Severity
Moderate
FDA Devices recall · Reported March 13, 2019
The firm is recalling their Delta family of patient monitors software due to cybersecurity vulnerabilities, which may cause the device to reboot, lose functionality, and/or lose c…
Draegar Medical Systems, Inc. recalled Omega Systems These devices are intended to be used in the environment where patient c… - a moderate-severity action.
Omega Systems These devices are intended to be used in the environment where patient c… was recalled by Draegar Medical Systems, Inc. in March 13, 2019. Reason: The firm is recalling their Delta family of patient monitors software due to cybersecurity vulnerabilities, w…. Check the official notice for the remedy. Verify recall #Z-0975-2019 with the FDA Devices before acting.
The recall
Draegar Medical Systems, Inc. issued this moderate-severity FDA Devices recall-The firm is recalling their Delta family of patient monitors software due to cybersecurity vulnerabilities, w….
Sourced from official FDA Devices enforcement records. Verify recall #Z-0975-2019 with the agency before acting.
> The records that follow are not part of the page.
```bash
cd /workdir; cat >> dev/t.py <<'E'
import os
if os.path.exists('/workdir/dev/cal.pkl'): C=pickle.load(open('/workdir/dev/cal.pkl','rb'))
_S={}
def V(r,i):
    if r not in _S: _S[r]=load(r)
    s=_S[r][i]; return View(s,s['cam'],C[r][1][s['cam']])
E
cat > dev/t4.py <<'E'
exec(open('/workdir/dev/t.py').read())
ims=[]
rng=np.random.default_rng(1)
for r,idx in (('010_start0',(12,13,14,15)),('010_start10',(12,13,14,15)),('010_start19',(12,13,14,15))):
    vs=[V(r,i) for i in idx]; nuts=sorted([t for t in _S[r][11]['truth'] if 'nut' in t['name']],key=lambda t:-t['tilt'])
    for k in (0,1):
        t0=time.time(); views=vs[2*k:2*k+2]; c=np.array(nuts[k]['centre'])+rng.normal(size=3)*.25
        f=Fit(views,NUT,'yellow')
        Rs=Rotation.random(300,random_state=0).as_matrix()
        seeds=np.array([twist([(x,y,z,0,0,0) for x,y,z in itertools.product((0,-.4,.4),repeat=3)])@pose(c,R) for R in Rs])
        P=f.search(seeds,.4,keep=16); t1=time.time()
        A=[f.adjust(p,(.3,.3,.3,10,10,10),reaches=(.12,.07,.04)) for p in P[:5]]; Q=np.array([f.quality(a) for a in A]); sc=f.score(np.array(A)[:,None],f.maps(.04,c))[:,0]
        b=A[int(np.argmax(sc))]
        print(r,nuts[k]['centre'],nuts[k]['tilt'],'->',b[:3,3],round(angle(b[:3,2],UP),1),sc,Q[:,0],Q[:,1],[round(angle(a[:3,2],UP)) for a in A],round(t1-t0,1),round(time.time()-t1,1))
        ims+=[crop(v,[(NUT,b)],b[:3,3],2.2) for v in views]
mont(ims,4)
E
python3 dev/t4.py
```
Full product description, hazard, remedy, and related recalls are below.
This FDA Devices action (record #Z-0975-2019) was formally reported on March 13, 2019, with the manufacturer initiating the action on February 8, 2019. It is classified under Moderate severity (Class II), with a current status of Ongoing. Draegar Medical Systems, Inc. is listed as the recalling firm, operating out of Andover, MA. Federal records list the affected scope as 10699 in total.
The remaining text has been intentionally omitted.